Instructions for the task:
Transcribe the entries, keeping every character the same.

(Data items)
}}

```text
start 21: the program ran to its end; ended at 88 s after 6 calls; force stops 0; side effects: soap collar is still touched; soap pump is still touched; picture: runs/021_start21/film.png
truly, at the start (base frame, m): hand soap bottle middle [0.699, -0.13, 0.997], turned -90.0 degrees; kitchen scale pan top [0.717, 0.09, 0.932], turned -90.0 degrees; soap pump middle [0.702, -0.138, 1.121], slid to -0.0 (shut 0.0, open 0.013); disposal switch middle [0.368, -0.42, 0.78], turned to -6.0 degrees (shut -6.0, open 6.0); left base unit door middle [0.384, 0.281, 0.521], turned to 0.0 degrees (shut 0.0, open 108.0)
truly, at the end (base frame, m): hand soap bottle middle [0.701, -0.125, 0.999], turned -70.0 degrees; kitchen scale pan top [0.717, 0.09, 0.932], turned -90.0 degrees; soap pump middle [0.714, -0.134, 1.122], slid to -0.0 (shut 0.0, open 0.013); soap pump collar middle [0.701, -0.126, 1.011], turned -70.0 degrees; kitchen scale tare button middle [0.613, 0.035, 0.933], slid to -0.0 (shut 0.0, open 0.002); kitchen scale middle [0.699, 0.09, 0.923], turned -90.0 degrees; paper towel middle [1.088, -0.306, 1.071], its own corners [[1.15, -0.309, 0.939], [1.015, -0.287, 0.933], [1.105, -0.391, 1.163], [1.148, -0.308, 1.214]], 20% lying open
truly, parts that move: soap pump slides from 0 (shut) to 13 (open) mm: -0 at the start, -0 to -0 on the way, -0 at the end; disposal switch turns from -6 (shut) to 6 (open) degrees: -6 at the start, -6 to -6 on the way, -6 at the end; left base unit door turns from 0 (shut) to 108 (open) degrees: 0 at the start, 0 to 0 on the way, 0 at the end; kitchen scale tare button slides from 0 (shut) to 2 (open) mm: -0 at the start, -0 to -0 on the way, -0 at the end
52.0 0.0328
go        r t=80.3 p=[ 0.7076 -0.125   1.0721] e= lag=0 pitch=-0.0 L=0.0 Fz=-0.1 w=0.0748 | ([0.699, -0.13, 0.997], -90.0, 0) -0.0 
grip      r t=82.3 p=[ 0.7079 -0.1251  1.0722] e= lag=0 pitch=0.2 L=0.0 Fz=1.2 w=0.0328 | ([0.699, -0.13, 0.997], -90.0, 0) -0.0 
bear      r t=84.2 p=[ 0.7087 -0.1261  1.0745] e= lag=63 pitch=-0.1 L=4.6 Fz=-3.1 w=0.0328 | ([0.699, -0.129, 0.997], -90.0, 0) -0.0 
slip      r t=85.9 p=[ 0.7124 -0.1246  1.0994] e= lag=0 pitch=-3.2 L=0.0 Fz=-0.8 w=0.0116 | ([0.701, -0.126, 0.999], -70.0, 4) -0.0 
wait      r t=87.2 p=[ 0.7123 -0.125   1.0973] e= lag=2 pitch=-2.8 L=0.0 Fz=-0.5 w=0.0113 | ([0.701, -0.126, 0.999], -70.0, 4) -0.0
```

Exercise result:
}}

```text
start 21: the program ran to its end; ended at 88 s after 6 calls; force stops 0; side effects: soap collar is still touched; soap pump is still touched; picture: runs/021_start21/film.png
truly, at the start (base frame, m): hand soap bottle middle [0.699, -0.13, 0.997], turned -90.0 degrees; kitchen scale pan top [0.717, 0.09, 0.932], turned -90.0 degrees; soap pump middle [0.702, -0.138, 1.121], slid to -0.0 (shut 0.0, open 0.013); disposal switch middle [0.368, -0.42, 0.78], turned to -6.0 degrees (shut -6.0, open 6.0); left base unit door middle [0.384, 0.281, 0.521], turned to 0.0 degrees (shut 0.0, open 108.0)
truly, at the end (base frame, m): hand soap bottle middle [0.701, -0.125, 0.999], turned -70.0 degrees; kitchen scale pan top [0.717, 0.09, 0.932], turned -90.0 degrees; soap pump middle [0.714, -0.134, 1.122], slid to -0.0 (shut 0.0, open 0.013); soap pump collar middle [0.701, -0.126, 1.011], turned -70.0 degrees; kitchen scale tare button middle [0.613, 0.035, 0.933], slid to -0.0 (shut 0.0, open 0.002); kitchen scale middle [0.699, 0.09, 0.923], turned -90.0 degrees; paper towel middle [1.088, -0.306, 1.071], its own corners [[1.15, -0.309, 0.939], [1.015, -0.287, 0.933], [1.105, -0.391, 1.163], [1.148, -0.308, 1.214]], 20% lying open
truly, parts that move: soap pump slides from 0 (shut) to 13 (open) mm: -0 at the start, -0 to -0 on the way, -0 at the end; disposal switch turns from -6 (shut) to 6 (open) degrees: -6 at the start, -6 to -6 on the way, -6 at the end; left base unit door turns from 0 (shut) to 108 (open) degrees: 0 at the start, 0 to 0 on the way, 0 at the end; kitchen scale tare button slides from 0 (shut) to 2 (open) mm: -0 at the start, -0 to -0 on the way, -0 at the end
52.0 0.0328
go        r t=80.3 p=[ 0.7076 -0.125   1.0721] e= lag=0 pitch=-0.0 L=0.0 Fz=-0.1 w=0.0748 | ([0.699, -0.13, 0.997], -90.0, 0) -0.0 
grip      r t=82.3 p=[ 0.7079 -0.1251  1.0722] e= lag=0 pitch=0.2 L=0.0 Fz=1.2 w=0.0328 | ([0.699, -0.13, 0.997], -90.0, 0) -0.0 
bear      r t=84.2 p=[ 0.7087 -0.1261  1.0745] e= lag=63 pitch=-0.1 L=4.6 Fz=-3.1 w=0.0328 | ([0.699, -0.129, 0.997], -90.0, 0) -0.0 
slip      r t=85.9 p=[ 0.7124 -0.1246  1.0994] e= lag=0 pitch=-3.2 L=0.0 Fz=-0.8 w=0.0116 | ([0.701, -0.126, 0.999], -70.0, 4) -0.0 
wait      r t=87.2 p=[ 0.7123 -0.125   1.0973] e= lag=2 pitch=-2.8 L=0.0 Fz=-0.5 w=0.0113 | ([0.701, -0.126, 0.999], -70.0, 4) -0.0
```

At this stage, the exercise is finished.